If this had been fiction, my story would have ended with the walkout of our furious Chief when cold bullimacow and beetroot were laid before him. But real life has small regard for climax and anticlimax; it just goes on, as that meal went on. We finished our gross substitutes for lamb and petits pois with little gaiety. He did indeed rise at the end and say he thought that would be about enough for that evening. Olivia, I could see, was keen to let him go, and be damned to the plum pudding. But something in me rebelled at the total waste of that one remaining treasure. So I told him the history of it, despite her reproachful glances. In the end, I was glad I had done so, because he consented with visible softening of temper to stay on. We all sat down again.

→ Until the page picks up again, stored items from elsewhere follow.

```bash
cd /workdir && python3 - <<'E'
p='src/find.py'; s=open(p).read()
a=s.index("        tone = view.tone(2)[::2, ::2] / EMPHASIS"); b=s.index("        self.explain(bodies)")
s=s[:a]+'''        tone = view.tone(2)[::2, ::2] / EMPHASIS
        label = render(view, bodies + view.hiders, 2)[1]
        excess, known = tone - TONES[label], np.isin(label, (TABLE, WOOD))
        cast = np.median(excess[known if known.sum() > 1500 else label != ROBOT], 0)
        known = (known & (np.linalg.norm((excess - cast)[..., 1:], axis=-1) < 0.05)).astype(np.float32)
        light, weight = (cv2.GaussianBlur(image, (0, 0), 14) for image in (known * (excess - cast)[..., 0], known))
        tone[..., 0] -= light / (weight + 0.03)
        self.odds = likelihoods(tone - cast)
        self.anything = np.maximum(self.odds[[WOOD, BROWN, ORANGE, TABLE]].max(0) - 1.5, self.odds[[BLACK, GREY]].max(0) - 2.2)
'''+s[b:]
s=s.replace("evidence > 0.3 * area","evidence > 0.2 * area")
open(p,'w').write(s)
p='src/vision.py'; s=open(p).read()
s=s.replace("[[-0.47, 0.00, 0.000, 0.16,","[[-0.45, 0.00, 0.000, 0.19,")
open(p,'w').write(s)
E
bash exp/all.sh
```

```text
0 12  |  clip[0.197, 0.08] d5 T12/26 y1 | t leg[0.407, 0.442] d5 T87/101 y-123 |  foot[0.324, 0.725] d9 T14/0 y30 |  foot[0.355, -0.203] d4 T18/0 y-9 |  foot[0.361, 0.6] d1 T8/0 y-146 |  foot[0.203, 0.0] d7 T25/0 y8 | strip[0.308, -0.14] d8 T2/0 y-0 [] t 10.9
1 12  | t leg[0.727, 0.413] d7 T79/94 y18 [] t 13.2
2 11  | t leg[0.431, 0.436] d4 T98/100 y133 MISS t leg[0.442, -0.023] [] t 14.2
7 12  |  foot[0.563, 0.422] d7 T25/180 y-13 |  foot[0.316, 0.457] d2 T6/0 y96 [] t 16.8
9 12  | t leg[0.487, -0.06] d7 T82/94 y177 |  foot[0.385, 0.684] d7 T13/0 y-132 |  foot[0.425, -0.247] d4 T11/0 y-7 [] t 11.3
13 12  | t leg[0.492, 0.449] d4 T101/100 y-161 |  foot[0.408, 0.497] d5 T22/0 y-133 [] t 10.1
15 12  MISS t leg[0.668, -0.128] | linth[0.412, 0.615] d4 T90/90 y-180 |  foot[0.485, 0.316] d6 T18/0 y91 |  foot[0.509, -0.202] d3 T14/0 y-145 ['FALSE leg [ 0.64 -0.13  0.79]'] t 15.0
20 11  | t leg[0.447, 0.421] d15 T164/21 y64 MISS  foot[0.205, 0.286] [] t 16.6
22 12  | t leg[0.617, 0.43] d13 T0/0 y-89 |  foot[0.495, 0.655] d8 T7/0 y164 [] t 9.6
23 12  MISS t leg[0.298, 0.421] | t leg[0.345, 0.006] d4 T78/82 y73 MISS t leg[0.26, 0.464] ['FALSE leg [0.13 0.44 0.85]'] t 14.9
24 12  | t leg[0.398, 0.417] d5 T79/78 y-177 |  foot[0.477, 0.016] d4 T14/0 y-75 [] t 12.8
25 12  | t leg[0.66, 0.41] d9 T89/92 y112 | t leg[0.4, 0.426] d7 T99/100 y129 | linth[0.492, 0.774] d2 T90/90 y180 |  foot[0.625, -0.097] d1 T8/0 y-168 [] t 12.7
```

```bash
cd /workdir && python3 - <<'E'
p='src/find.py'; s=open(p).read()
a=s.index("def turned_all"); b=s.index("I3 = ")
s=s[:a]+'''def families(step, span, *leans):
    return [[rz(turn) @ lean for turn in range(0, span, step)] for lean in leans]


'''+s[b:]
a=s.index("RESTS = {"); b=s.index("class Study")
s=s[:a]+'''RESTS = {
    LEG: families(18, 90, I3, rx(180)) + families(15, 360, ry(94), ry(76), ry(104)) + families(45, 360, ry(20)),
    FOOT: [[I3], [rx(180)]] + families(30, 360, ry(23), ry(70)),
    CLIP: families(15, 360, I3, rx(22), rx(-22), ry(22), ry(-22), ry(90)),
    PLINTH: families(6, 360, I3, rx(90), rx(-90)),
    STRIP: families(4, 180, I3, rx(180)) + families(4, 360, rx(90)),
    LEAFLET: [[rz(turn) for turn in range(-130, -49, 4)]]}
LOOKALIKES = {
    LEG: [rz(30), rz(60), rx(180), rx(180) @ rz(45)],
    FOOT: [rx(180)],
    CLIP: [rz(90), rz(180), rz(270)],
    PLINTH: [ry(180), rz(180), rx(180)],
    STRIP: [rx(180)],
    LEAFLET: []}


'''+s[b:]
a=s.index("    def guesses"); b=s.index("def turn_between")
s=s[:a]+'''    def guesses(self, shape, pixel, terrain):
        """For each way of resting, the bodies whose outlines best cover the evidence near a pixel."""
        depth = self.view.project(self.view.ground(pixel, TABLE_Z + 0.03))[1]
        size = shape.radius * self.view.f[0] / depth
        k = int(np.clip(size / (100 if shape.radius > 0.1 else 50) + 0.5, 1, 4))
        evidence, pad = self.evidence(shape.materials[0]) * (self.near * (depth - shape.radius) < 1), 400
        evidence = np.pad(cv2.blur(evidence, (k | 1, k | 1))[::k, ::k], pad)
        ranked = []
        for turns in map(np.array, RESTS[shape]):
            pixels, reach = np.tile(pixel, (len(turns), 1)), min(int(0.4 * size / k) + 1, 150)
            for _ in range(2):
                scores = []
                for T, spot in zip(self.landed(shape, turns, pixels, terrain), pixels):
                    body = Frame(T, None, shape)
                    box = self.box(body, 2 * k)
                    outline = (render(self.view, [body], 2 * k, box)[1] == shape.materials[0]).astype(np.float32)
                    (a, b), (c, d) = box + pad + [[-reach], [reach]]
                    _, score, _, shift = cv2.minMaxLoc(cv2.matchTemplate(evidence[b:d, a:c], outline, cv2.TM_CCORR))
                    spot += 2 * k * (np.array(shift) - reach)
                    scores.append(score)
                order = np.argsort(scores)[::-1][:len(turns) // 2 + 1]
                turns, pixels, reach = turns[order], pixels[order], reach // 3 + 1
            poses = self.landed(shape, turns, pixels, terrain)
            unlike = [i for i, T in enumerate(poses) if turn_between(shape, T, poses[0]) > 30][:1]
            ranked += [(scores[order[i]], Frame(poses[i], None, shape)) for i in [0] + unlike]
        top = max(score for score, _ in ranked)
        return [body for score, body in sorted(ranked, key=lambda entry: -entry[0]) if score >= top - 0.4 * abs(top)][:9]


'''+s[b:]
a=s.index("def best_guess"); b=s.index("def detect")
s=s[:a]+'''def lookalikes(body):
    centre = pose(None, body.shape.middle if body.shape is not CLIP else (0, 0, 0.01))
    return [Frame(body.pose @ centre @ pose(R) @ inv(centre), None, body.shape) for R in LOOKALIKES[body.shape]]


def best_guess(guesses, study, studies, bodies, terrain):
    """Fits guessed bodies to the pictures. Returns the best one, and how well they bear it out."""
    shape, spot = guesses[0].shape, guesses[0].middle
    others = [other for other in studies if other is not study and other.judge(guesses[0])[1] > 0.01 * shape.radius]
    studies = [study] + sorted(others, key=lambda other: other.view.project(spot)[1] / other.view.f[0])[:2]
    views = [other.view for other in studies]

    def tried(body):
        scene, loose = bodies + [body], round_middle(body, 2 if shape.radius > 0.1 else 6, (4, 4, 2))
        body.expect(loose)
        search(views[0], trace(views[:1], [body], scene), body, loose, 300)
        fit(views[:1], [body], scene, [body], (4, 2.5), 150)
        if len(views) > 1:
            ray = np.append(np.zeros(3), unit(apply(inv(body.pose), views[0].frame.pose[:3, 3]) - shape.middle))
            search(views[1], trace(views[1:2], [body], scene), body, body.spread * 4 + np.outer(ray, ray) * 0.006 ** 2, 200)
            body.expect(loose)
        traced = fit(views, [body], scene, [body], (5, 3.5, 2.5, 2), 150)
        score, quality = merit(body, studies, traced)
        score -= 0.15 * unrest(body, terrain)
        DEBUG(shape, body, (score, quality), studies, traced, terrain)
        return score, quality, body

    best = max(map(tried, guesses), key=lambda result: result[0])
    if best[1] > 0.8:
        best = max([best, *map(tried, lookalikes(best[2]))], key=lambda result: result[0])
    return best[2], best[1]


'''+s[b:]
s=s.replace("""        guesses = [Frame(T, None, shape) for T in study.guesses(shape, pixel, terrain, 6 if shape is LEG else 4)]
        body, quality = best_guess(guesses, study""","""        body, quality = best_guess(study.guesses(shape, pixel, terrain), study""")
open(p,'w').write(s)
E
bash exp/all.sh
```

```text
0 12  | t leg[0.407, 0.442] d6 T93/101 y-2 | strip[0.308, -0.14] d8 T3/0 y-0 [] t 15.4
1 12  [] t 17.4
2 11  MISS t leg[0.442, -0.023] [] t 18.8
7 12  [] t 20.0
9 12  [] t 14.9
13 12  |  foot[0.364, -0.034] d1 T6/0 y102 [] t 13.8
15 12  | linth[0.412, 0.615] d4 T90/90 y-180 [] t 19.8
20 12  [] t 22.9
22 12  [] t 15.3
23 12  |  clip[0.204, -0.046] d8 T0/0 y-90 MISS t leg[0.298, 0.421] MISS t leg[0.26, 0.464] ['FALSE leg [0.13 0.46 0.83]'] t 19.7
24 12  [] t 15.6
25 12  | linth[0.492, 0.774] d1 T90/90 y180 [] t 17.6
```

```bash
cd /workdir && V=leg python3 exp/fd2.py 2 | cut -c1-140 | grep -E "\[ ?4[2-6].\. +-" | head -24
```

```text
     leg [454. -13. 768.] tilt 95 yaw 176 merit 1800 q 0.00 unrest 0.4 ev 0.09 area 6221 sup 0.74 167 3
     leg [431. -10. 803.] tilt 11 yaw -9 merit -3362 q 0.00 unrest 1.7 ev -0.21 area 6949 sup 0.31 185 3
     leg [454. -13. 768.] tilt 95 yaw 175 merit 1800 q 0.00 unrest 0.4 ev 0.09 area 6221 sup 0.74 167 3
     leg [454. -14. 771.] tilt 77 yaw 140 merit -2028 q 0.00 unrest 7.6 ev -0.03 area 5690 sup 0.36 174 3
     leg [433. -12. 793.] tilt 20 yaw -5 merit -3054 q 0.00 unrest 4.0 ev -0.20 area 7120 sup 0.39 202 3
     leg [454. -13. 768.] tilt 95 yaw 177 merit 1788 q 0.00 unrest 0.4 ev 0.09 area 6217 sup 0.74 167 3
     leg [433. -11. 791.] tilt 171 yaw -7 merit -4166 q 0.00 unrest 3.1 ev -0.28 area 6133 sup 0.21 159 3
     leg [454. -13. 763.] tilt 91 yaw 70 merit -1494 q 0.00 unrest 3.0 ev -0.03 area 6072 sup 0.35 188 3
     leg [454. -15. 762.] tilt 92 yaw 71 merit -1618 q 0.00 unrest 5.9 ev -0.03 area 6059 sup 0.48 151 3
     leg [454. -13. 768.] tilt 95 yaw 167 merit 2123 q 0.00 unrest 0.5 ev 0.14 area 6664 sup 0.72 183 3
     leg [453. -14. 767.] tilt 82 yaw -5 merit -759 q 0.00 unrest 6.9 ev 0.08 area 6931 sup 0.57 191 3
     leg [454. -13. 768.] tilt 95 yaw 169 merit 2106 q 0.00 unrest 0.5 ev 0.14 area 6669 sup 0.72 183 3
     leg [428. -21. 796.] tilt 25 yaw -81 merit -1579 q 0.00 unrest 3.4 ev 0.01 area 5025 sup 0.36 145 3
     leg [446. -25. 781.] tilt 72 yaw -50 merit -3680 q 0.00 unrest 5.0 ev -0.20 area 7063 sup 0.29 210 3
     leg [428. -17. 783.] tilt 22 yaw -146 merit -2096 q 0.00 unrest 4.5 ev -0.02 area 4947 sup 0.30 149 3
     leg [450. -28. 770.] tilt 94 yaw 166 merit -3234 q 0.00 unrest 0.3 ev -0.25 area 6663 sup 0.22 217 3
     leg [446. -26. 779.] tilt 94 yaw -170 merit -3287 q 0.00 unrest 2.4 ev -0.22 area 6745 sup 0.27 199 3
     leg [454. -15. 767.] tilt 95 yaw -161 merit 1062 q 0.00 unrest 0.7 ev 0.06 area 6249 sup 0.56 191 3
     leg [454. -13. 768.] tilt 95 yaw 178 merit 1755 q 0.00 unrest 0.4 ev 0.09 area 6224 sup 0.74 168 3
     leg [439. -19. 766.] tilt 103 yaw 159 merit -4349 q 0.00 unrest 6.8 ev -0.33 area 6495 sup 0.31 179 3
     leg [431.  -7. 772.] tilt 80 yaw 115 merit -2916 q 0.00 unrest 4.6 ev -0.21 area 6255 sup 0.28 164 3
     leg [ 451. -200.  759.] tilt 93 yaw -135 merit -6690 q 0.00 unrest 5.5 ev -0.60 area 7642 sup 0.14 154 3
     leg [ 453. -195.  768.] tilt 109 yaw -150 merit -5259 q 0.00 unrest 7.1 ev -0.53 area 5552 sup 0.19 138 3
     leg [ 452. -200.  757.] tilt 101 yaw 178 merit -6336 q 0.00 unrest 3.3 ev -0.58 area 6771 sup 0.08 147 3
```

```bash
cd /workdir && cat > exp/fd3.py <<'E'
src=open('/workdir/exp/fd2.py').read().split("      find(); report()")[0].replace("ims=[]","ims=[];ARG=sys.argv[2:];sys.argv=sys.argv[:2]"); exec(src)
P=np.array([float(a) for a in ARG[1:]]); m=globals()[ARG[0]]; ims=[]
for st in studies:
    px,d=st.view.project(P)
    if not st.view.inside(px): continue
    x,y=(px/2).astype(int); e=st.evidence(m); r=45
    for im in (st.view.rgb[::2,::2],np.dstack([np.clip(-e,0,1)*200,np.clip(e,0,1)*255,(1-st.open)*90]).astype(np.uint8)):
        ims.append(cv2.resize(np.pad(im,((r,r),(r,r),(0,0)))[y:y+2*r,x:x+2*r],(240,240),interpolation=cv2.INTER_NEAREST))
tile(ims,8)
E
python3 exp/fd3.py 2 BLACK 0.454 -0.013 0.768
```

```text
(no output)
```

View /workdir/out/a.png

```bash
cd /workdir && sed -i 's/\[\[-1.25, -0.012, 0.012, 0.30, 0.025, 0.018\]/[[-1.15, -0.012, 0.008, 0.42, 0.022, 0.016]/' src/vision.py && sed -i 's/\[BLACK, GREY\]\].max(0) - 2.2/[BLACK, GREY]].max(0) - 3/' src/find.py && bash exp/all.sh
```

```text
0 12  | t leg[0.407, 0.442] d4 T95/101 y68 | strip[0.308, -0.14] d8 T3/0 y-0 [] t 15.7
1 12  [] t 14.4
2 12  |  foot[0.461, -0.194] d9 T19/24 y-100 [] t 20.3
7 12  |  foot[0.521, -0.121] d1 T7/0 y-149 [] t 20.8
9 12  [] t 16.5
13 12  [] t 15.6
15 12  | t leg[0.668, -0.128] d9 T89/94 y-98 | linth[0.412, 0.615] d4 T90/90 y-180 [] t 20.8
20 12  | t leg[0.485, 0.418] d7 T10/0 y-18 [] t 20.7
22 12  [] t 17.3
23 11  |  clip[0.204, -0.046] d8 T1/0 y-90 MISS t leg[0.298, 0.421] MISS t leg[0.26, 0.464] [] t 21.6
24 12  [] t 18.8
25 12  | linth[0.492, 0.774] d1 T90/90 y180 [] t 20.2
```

There was a longish wait before the pudding arrived. Sila came along at last himself to explain the delay. His first attempt at sauce had gone wrong, so he had made another just as good.

'Well, well, better later than never!' observed the Old Man brightly when it was uncovered. 'And, my word! what have we here? The sauce looks very handsome, I must say.' And so it did swimming crimson-red around the pudding's foot.

'Yes, he good Sah,' volunteered Sila, 'I makem myself. I boilem with plenty sugar.'

'Some kind of wine sauce, eh?' The Old Man had recaptured his benevolence with extraordinary decency. I could see Olivia was glad now that I had got him to stay.

'No, Sah,' replied Sila, 'he not wine-he juice. He beetroot juice outem tin.'

It was then that the Old Man walked out, and Olivia wept.

A few days after he had left Tarawa, I finished the sestet of my sonnet. I tried hard to make it say something about not wanting to return to civilization and all that; but every thought of what the Old Man had said was bound up with memories of lost lamb and little peas. The thing just wouldn't work itself out on his lines. What I actually wrote was:

page 90

But I would back to England once again,
 Where lush things grow, where even summer ends,
  To firelit books, to all the clean, dear things
Whose memory keeps us always English men,
 And haunts us as the quiet eyes of friends
  Haunt us, and clings as old-time perfume clings.